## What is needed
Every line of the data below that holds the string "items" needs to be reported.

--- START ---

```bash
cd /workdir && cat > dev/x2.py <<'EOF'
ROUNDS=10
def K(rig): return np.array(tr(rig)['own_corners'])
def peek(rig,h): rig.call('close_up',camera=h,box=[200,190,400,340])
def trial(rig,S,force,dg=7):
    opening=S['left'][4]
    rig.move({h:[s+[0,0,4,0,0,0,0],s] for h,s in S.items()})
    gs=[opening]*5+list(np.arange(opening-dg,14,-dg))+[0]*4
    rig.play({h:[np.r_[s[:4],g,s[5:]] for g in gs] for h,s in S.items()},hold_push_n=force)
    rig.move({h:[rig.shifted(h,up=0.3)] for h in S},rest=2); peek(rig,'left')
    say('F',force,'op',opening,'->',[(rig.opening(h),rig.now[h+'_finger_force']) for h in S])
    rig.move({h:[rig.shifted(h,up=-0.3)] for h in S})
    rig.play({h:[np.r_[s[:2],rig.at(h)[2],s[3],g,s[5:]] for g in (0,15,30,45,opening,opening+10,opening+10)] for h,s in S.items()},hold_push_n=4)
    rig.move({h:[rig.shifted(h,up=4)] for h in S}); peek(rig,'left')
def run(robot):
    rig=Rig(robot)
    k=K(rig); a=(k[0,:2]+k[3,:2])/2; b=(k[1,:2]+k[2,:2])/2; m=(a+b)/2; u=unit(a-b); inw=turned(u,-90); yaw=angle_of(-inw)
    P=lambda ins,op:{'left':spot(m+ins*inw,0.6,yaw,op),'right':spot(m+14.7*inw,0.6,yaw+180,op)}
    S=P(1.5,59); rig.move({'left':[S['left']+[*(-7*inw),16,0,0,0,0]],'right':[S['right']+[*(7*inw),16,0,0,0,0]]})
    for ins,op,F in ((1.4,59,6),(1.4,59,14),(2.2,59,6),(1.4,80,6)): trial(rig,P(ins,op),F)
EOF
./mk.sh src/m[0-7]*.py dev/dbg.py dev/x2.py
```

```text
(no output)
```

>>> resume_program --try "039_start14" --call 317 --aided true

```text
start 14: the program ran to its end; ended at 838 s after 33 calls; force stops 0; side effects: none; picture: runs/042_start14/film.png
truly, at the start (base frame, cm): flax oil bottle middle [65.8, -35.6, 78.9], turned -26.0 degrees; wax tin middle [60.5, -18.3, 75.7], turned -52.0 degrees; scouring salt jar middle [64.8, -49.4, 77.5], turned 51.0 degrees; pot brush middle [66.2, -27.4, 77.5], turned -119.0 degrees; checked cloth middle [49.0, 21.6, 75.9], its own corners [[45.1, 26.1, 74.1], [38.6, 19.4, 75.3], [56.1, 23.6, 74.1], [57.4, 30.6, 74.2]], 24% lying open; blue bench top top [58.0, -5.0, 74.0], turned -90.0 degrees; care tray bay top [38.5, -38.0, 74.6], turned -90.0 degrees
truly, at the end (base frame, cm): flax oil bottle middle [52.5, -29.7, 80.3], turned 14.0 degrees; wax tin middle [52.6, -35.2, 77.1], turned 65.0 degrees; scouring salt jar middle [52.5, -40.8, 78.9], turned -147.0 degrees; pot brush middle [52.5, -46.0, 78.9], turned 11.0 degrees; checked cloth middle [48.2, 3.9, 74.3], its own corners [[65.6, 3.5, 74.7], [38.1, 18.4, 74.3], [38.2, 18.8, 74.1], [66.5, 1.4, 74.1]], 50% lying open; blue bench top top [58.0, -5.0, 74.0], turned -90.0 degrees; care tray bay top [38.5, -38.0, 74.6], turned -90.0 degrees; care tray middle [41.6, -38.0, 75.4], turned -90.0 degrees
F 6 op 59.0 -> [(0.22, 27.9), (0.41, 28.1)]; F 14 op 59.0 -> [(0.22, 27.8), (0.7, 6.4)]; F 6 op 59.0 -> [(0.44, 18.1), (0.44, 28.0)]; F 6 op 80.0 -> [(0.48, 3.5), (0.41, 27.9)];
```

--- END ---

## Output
    rig.move({h:[s+[0,0,4,0,0,0,0],s] for h,s in S.items()})
    rig.play({h:[np.r_[s[:4],g,s[5:]] for g in gs] for h,s in S.items()},hold_push_n=force)
    rig.play({h:[np.r_[s[:2],rig.at(h)[2],s[3],g,s[5:]] for g in (0,15,30,45,opening,opening+10,opening+10)] for h,s in S.items()},hold_push_n=4)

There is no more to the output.